Evidentemente, Juan había dejado de respetarle. La admiración infantil, aquella devoción por el cazador irreprochable, por el incomparable dandy, que Eulalia había creado y cultivado, se había trocado en desdén, en mudo sarcasmo. Remigio hubiera dado cualquier cosa porque Juan volviera a estimarle. Se veían raras veces: Remigio censuraba al Gobierno sólo porque Juan tenía ideas radicales; pero Juan sonreía… Cuando empezó a hablarse de República, y supo que Juan andaba en conspiraciones, se hizo un poco republicano. Un día, Juan fue detenido y estuvo unos días en la cárcel. Al salir, su padre le llamó, le dio una carta y un paquete. «Toma esto, lee esta carta y entrega todo en Palacio.» En la carta, con rebuscada impertinencia, Remigio devolvía al Rey su llave de gentilhombre. Juan rió a carcajadas y dejó sobre la mesa, sin explicación, la carta y el paquete. Al marchar, dijo: «Llévalo tú!». Y seguía riendo. Sin embargo, Remigio, con otra carta más cortés, envió la llave dorada, y al día siguiente le rogaron que pidiese también su baja en la Gran Peña. Entonces, se hizo francamente republicano, y se fue a vivir a una pensión barata de la calle de jardines, justo frente a la redacción de
La Tierra
. Juan desapareció de Madrid; se supo que se había sublevado en Jaca y que estaba en Francia, refugiado. Volvió al proclamarse la República. Remigio figuraba entre los que esperaban, en la estación del Norte, su llegada y la de otros estudiantes, pero Juan no se dignó reconocerle.

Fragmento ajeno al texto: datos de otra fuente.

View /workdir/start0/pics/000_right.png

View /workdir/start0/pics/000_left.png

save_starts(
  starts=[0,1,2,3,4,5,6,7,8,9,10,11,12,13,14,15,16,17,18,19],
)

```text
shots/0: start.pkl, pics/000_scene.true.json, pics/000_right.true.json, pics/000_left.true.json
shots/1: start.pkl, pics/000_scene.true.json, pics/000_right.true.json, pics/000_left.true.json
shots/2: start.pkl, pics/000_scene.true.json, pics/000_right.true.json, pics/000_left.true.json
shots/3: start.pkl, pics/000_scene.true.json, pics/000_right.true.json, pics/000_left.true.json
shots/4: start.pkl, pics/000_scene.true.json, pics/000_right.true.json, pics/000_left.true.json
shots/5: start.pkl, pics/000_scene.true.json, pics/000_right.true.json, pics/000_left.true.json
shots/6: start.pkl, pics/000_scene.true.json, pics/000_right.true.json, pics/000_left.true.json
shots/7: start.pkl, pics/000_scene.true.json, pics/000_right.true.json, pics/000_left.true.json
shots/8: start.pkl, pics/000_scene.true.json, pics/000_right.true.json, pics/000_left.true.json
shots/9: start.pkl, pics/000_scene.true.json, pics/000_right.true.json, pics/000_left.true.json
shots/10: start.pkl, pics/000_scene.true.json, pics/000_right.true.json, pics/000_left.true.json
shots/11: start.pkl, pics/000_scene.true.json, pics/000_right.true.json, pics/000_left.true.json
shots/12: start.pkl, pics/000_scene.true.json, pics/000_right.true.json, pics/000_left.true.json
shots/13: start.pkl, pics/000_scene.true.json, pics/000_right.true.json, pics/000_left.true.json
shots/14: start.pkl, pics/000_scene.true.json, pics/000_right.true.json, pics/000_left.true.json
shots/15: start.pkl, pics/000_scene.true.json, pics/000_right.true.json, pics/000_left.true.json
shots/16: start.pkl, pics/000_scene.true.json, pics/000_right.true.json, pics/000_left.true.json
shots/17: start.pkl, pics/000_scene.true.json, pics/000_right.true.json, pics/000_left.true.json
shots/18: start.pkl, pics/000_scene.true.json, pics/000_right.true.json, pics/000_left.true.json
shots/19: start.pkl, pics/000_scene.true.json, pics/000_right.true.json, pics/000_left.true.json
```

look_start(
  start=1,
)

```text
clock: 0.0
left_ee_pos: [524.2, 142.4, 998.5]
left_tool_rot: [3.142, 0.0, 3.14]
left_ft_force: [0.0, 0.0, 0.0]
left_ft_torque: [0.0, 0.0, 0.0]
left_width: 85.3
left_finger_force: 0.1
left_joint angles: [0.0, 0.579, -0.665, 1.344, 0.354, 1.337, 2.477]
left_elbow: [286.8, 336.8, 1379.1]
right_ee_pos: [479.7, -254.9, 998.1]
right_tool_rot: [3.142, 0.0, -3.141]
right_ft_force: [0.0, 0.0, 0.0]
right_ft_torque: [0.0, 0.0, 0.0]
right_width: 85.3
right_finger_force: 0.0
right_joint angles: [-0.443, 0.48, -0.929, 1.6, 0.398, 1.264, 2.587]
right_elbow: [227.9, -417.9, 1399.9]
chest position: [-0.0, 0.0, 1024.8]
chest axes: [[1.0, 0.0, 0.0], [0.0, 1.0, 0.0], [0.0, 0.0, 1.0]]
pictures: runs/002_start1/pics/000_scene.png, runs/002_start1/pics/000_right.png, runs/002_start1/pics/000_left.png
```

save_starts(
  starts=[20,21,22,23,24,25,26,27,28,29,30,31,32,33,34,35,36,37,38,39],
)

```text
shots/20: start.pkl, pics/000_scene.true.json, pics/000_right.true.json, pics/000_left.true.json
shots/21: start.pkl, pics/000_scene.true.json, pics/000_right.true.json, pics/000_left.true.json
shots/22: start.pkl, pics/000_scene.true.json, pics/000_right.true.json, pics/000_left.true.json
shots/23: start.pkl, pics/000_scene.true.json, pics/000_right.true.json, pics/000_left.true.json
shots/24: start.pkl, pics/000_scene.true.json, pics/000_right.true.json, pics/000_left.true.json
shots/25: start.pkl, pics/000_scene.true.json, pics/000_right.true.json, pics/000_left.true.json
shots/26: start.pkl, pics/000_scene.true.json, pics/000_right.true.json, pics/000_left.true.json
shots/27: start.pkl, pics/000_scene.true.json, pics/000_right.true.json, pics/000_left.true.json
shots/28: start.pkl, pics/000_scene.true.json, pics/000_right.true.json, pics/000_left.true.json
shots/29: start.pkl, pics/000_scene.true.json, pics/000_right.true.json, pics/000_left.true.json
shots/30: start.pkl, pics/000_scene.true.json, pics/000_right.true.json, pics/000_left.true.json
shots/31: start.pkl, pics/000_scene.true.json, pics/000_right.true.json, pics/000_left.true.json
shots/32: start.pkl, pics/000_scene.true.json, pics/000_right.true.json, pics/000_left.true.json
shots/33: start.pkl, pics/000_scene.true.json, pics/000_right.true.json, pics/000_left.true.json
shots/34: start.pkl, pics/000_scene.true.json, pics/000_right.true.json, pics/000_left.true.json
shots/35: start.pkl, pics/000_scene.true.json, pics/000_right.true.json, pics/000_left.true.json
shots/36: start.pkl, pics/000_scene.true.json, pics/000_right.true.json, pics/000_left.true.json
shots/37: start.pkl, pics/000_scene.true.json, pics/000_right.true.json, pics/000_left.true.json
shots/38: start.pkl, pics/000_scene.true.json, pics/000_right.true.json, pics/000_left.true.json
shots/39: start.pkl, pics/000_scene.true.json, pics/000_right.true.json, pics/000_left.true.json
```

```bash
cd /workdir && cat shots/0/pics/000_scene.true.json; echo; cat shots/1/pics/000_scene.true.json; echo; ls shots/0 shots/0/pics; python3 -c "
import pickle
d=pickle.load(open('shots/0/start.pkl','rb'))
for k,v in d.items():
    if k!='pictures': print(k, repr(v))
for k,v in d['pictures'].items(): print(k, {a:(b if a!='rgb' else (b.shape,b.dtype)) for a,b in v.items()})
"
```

—«¡Ahora, cuando los republicanos reformen el Código Civil, me daré el gustazo de arrojarle a la cara su partida de nacimiento con nombre y dos apellidos!» Pero no le dio tiempo. Alguien le dijo, un día, que Juan andaba entre los incendiarios de las iglesias, y él mismo, desde su balcón, le vio mezclado a los que quemaban la de San Luis; se halló responsable, y no pudo más. Se sintió mal. Le dio una cosa al corazón, se metió en cama, y a los pocos días murió.